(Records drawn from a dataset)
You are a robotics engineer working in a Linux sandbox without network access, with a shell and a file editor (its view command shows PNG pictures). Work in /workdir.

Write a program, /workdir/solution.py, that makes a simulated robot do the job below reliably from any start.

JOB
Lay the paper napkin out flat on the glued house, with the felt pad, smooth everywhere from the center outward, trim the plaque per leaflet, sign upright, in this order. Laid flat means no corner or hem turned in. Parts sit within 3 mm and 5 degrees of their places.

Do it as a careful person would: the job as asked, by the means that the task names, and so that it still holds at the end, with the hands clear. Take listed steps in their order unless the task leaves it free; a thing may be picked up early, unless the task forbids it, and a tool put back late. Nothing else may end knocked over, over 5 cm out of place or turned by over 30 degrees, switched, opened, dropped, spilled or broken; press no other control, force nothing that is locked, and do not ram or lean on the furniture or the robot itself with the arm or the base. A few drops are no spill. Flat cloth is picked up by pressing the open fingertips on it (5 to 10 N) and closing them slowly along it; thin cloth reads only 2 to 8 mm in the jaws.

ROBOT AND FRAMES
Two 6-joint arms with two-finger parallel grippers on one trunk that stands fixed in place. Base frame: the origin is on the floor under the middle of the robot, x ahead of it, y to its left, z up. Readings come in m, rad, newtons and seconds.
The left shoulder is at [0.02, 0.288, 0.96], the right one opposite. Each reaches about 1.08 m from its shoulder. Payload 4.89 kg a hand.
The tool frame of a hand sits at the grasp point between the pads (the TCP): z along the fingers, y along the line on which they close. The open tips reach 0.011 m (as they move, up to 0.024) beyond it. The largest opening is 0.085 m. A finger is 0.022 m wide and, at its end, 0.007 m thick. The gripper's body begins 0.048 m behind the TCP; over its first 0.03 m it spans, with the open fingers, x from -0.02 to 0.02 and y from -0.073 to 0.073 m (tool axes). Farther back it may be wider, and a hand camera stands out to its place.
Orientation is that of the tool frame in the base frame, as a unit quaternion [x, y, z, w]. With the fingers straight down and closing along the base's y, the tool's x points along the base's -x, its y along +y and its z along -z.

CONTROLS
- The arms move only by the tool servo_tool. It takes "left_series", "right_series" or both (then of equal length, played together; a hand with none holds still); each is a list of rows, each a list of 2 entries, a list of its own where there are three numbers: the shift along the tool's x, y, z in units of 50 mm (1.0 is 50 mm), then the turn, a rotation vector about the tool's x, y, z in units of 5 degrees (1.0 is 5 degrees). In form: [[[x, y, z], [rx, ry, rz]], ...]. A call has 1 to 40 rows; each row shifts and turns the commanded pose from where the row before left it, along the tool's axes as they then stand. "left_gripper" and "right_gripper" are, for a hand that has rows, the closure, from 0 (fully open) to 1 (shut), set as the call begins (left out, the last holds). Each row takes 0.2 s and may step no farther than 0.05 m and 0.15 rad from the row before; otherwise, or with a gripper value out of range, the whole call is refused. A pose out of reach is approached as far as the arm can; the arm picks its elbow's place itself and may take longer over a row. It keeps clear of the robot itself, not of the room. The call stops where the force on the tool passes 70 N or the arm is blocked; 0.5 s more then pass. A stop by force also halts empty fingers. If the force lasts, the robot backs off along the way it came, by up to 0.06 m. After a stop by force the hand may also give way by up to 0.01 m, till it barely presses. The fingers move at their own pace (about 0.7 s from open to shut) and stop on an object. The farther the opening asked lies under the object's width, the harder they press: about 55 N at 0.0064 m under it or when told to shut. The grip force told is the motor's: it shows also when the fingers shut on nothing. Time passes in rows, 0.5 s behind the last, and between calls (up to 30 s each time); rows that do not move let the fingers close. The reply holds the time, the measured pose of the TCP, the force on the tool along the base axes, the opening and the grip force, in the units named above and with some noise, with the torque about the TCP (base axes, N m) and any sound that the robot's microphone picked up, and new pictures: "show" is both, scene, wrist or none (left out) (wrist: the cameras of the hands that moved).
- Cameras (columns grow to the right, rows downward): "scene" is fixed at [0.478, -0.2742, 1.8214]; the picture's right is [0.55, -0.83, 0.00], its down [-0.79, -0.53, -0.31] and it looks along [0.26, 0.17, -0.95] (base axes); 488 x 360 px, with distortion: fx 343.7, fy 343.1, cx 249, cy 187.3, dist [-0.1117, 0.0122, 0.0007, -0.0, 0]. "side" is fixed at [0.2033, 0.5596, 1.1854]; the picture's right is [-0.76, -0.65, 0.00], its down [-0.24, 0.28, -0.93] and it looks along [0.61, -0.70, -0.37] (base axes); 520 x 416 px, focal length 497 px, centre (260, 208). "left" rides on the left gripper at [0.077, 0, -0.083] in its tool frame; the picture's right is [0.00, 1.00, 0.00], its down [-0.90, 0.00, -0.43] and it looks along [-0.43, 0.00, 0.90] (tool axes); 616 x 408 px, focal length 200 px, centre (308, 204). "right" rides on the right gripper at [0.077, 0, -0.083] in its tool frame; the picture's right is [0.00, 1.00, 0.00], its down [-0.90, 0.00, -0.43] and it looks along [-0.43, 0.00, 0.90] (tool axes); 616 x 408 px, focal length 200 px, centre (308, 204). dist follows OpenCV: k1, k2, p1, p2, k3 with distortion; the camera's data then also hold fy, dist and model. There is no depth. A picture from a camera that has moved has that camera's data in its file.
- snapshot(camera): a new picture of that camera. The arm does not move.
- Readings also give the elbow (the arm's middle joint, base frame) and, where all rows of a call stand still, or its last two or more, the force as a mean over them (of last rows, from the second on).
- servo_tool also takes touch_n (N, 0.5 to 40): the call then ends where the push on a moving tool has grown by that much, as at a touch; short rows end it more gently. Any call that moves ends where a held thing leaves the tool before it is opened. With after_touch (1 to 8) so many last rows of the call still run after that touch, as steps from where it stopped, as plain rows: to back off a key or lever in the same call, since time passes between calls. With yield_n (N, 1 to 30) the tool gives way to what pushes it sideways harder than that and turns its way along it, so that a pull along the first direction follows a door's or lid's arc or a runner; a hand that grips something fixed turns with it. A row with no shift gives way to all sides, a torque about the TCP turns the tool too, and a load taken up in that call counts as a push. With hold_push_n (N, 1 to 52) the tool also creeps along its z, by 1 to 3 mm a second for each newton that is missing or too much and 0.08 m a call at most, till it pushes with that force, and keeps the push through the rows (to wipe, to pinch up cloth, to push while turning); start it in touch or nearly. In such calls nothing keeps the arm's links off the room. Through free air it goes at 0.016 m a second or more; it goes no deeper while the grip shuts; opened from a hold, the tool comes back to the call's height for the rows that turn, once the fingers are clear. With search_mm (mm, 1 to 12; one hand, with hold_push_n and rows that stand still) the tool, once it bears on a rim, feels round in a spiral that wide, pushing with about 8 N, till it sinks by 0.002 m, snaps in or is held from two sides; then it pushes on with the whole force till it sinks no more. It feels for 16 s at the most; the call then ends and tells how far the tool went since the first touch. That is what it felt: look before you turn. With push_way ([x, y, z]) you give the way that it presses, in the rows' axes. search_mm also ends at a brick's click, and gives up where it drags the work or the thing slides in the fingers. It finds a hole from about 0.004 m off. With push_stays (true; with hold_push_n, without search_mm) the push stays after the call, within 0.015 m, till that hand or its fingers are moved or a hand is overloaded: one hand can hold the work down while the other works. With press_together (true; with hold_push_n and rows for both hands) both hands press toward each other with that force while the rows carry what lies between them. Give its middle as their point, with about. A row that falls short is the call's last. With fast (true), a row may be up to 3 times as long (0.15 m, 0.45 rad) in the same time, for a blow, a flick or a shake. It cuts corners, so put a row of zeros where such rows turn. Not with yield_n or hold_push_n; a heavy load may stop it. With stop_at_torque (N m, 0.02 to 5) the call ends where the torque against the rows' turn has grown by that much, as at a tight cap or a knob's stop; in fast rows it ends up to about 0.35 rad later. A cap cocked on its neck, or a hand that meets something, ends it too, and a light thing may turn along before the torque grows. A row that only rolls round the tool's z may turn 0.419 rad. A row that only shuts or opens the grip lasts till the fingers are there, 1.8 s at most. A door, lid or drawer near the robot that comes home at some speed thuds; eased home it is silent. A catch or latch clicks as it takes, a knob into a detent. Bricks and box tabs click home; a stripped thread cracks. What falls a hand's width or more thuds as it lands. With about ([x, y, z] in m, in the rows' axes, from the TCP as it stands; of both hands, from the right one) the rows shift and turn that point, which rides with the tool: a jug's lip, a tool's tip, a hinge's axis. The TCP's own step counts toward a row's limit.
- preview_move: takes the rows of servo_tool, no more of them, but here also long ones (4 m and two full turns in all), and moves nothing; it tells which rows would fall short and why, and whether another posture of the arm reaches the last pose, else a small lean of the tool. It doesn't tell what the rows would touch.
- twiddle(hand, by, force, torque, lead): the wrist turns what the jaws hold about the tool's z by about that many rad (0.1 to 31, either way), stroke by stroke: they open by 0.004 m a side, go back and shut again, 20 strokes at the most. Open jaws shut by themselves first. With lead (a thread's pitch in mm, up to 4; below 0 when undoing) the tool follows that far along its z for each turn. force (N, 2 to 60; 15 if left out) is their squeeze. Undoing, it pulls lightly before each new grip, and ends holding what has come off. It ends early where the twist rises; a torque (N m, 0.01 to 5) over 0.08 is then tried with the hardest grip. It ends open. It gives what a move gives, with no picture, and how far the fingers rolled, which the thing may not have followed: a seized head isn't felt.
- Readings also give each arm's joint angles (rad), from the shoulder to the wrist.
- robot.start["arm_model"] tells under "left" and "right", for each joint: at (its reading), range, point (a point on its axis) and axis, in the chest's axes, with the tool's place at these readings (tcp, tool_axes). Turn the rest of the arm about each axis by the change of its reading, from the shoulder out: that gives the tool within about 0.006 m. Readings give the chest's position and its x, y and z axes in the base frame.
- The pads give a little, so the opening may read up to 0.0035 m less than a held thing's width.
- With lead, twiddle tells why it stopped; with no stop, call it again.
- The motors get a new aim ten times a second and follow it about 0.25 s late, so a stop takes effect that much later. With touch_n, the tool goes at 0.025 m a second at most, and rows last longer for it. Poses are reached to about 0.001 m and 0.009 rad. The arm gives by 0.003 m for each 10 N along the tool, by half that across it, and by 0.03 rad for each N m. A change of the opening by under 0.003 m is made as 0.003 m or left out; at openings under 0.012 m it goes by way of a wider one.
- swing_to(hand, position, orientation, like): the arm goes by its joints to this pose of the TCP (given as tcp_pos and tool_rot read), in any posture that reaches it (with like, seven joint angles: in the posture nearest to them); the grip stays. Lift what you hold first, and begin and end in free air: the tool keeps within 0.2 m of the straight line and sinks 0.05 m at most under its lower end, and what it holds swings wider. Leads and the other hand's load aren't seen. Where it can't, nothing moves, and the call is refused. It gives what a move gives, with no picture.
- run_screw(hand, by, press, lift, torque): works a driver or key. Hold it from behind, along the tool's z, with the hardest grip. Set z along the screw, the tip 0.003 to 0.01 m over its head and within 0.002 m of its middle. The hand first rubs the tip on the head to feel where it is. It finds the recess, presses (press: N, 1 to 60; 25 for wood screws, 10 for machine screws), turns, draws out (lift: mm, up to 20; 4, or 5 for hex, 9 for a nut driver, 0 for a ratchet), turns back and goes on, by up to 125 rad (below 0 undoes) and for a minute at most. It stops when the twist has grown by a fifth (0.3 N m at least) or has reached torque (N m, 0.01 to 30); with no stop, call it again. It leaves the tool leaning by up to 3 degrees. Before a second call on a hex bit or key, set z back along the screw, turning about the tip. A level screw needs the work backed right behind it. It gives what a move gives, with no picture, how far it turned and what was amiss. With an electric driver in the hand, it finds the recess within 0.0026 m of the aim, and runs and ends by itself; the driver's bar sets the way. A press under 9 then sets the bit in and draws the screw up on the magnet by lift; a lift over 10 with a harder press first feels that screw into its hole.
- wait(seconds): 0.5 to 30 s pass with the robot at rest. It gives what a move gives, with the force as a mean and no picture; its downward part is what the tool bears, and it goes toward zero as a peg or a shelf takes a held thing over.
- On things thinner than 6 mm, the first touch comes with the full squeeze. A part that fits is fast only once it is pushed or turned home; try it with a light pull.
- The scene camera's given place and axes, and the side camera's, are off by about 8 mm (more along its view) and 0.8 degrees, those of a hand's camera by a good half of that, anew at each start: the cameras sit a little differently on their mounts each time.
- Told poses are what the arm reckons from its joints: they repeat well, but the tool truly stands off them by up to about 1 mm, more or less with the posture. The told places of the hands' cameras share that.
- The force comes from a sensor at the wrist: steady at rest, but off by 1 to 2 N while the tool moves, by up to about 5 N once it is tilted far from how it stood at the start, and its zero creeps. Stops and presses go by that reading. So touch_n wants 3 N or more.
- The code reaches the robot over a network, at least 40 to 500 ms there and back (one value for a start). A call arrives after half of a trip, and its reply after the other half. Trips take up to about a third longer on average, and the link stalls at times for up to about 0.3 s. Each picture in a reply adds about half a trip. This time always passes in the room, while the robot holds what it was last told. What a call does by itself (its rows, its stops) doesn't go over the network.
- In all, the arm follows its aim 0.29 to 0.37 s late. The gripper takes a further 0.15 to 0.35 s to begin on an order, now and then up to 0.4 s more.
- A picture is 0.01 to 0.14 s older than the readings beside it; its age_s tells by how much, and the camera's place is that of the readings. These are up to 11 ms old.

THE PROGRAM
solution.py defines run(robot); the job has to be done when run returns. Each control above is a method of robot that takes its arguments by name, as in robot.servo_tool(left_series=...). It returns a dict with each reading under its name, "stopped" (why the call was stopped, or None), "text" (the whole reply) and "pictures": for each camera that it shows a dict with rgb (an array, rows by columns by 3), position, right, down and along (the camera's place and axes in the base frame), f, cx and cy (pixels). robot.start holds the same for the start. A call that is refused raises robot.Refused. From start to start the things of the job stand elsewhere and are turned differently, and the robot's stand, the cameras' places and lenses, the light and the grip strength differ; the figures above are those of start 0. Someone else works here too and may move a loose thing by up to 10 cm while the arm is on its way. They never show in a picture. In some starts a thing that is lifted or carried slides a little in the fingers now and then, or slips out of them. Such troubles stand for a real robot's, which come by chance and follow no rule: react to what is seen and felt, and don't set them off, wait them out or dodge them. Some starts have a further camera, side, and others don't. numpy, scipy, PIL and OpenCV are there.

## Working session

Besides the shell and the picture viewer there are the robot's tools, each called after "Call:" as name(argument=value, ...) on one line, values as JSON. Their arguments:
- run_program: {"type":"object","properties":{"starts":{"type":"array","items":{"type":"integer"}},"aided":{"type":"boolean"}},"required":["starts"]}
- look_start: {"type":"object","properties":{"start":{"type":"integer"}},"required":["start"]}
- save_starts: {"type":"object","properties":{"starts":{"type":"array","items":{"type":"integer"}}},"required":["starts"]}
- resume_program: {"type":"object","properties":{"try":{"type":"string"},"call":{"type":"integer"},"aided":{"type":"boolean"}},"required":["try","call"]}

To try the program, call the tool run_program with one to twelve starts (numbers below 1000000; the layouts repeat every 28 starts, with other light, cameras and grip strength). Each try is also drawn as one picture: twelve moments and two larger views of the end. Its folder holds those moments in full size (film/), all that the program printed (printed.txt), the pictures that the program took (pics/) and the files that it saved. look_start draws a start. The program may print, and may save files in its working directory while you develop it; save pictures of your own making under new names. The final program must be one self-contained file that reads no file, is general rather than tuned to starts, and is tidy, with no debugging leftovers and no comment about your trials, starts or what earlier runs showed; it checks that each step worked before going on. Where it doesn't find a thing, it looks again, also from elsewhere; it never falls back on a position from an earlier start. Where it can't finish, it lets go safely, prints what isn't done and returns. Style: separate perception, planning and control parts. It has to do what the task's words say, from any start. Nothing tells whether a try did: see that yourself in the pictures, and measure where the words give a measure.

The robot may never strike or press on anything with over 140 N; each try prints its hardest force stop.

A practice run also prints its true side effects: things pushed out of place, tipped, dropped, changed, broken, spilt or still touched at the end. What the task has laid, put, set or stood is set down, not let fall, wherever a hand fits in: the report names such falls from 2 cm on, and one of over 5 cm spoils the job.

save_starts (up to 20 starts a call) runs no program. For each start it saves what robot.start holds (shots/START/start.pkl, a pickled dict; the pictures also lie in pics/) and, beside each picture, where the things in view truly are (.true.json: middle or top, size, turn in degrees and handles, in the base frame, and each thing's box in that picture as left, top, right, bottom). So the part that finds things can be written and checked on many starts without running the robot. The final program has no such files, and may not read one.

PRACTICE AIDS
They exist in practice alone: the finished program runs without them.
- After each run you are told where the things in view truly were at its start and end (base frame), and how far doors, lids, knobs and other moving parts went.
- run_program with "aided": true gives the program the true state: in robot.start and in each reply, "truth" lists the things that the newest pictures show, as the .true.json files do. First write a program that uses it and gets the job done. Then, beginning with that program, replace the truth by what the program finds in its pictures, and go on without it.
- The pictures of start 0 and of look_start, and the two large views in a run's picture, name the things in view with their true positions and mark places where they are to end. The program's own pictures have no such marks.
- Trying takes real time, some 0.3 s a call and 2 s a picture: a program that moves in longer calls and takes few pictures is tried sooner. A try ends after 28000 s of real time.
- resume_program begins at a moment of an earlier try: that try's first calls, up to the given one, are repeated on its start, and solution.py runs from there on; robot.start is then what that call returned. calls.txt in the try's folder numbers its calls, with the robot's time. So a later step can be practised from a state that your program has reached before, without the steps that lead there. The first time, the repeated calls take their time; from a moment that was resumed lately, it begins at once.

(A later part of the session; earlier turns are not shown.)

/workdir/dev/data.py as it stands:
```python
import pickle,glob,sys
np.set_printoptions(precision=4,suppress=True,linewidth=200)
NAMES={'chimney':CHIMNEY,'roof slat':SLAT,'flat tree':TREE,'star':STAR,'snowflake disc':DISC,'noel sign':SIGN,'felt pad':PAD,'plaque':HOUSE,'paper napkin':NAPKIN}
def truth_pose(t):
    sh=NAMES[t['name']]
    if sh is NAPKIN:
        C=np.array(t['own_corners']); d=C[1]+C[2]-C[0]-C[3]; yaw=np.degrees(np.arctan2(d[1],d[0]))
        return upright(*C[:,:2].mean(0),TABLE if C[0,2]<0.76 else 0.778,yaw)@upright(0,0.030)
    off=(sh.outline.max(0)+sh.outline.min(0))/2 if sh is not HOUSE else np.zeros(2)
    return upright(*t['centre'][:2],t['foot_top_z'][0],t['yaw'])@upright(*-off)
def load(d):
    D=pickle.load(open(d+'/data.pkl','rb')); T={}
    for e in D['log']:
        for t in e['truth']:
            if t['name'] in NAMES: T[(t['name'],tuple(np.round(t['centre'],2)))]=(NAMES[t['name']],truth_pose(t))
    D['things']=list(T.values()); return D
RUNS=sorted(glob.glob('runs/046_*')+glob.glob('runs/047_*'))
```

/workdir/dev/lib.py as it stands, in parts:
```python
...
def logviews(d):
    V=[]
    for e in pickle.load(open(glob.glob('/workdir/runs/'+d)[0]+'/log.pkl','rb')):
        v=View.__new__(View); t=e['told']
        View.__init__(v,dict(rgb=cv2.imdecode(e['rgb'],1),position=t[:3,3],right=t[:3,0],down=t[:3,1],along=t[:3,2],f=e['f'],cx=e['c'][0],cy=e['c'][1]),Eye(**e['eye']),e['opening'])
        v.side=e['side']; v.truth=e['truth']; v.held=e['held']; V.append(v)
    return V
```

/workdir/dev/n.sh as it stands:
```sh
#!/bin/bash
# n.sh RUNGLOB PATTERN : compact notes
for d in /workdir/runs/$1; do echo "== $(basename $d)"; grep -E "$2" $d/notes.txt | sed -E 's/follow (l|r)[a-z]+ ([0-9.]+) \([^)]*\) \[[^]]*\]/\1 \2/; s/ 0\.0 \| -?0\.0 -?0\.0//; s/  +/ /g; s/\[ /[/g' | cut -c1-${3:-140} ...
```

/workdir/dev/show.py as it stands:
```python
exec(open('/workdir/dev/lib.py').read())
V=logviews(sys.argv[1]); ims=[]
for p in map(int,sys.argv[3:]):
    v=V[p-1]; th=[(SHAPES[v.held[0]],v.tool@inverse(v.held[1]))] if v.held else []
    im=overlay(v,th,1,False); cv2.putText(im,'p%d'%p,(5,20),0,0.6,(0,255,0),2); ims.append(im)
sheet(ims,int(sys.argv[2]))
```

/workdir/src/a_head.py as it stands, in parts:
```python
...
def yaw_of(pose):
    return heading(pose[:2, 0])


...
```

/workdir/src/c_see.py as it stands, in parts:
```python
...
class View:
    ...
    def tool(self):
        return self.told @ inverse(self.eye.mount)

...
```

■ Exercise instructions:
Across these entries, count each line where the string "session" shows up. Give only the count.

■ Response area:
2